Implementing Online Execution of Pandas Code on a Webpage: Lessons and Solutions
This article describes the author's exploration of various approaches—including custom servers, JupyterHub, JupyterBook, and Thebe—to enable users to run pandas code directly within a webpage, detailing the requirements, challenges, and the final implementation that embeds interactive execution while preserving user isolation and minimal setup.
Hello everyone, I am Zaoqi.
Two days after promoting my "Illustrated Pandas" site (pandas.liuzaoqi.com), it already surpassed ten thousand visits.
Beyond pandas tutorials, many users are interested in how to execute pandas code online, so I will briefly share my exploration of this feature.
First, the rough requirements were identified:
⭐⭐⭐ Users can execute code on the current page.
Independent execution for different users.
No need to load additional code or perform extra operations.
The most important point is that users can run code in the current website and cell, with as few extra steps as possible.
After about half a month of trial and error, discarding several imperfect solutions, I finally managed to build a working prototype, and here are some of my experiences for reference.
Solution 1
The simplest idea was to use my own server: a front‑end input box sends the user’s code to the back‑end for execution and returns the result. However, this approach raises security concerns (e.g., preventing malicious commands like sudo rm -rf /*) and requires allocating separate resources for each user, which quickly exceeds the capacity of a modest 4‑CPU, 8‑GB server when many users run concurrently.
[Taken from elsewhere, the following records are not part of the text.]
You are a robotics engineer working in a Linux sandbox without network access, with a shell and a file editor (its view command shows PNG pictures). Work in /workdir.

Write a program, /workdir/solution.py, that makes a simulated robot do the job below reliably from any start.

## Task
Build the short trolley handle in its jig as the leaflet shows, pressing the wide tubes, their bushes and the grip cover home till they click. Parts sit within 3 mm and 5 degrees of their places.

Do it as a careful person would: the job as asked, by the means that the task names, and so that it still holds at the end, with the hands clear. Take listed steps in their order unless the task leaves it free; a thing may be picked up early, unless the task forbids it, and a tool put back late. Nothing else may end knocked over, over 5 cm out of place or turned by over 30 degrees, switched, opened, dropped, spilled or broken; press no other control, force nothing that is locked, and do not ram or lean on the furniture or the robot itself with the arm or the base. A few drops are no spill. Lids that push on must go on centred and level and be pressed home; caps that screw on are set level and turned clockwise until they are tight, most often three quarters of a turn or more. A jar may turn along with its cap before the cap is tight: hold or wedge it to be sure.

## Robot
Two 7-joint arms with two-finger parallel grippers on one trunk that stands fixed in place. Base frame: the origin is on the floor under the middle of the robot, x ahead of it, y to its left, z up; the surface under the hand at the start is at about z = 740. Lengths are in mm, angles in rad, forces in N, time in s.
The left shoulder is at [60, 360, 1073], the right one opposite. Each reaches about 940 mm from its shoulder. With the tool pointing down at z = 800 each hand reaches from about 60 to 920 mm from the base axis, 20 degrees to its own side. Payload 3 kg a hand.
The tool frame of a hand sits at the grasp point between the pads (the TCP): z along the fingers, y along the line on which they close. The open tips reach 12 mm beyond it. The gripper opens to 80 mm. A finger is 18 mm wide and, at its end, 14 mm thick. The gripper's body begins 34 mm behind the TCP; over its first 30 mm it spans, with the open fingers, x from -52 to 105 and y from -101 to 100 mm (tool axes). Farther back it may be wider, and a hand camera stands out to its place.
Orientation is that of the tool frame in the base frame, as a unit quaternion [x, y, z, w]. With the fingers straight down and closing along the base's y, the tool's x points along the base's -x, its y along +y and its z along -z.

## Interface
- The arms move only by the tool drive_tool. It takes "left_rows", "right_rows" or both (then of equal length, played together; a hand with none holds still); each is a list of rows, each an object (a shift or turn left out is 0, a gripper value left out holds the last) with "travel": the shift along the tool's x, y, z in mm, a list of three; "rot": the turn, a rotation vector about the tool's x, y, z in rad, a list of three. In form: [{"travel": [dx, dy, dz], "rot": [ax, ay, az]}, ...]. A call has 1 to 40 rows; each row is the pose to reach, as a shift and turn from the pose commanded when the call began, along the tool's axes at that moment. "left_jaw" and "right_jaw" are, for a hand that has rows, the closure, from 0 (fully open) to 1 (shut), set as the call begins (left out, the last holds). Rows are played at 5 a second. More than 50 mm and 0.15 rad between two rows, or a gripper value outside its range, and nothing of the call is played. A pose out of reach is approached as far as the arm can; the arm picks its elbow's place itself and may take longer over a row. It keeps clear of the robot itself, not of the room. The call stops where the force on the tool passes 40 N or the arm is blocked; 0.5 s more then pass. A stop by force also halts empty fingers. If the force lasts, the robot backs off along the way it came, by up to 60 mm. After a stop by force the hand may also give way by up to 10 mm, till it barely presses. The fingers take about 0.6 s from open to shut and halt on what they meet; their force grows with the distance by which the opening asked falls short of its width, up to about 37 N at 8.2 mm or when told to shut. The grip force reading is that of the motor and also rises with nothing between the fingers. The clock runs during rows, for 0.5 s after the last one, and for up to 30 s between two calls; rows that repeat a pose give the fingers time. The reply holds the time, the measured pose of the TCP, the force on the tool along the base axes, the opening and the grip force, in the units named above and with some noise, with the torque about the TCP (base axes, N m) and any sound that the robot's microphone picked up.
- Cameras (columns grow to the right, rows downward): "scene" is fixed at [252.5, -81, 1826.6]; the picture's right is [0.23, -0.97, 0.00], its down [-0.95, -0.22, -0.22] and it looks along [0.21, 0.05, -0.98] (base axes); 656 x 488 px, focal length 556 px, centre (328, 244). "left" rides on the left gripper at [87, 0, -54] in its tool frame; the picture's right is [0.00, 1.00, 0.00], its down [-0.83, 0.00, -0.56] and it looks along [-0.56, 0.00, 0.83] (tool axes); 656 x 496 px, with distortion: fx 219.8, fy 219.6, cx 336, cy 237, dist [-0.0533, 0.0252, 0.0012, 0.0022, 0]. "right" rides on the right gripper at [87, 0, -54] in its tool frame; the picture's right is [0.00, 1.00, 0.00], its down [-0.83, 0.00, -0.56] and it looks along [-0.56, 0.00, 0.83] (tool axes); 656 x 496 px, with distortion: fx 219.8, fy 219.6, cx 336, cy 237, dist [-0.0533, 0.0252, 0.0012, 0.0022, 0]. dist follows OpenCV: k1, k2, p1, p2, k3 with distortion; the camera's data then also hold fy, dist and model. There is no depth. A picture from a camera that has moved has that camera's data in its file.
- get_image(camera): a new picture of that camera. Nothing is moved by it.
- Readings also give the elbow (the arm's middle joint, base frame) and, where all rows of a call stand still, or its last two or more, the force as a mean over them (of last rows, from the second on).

Moreover, the server‑upgrade costs and lack of prior experience with such a product made this solution impractical, so it was abandoned.
Solution 2
I then looked at online code execution services (as shown in the screenshot). While they can run arbitrary code, they focus solely on code execution and cannot host a full pandas tutorial. They also require manual code entry, cannot pre‑load data, and force a page redirect after each run, making the workflow cumbersome.
Using a crawler interface was considered but deemed too dependent on third‑party sites, so this path was also dropped.
JupyterHub
Discovering JupyterHub was a breakthrough: it can provision an isolated Jupyter Notebook for each user, eliminating permission concerns and allowing pre‑loaded code and data.
However, this approach does not satisfy the tutorial requirement because all content would need to reside inside notebooks, whereas I wanted a traditional website format.
Additionally, deploying JupyterHub involves Docker or Kubernetes operations, which are outside my expertise, leading me to abandon this option as well.
JupyterBook
Next I found JupyterBook, which converts notebooks into HTML pages via Sphinx and supports interactive code execution.
To make it work, the project must be uploaded to a public platform like Binder, which builds a Docker image for users. This enables online execution, but still requires users to navigate to a separate page, whereas I need execution directly on the current page.
Thebe Integration
The solution finally clicked when I discovered Thebe. It uses the JupyterLab API; by loading a small JavaScript snippet and pointing it to a Binder backend, code can be executed inline on the page.
Implementation is straightforward: since JupyterBook is built with Sphinx, I only need to add the sphinx_thebe plugin in the Sphinx configuration, which injects the necessary JavaScript.
With this setup, the first two requirements—inline execution and user isolation—are fully satisfied. The remaining challenge is reducing the amount of code the user must write.
In my site, even a simple pandas operation does not require the usual import pandas as pd or data‑loading code because these are pre‑loaded when the notebook starts. Users only need to add the thebe‑init tag to the relevant cell.
Despite the functional success, JupyterBook introduced many styling issues. The default CSS was not well‑suited for Chinese content, so I heavily customized several thousand lines of CSS and JavaScript, adjusting component positions to sub‑pixel precision, which took over a month to perfect.
In summary, this article provides a quick, incomplete overview of enabling online pandas code execution on a website. Many deployment and configuration details are omitted; I will share them in future posts.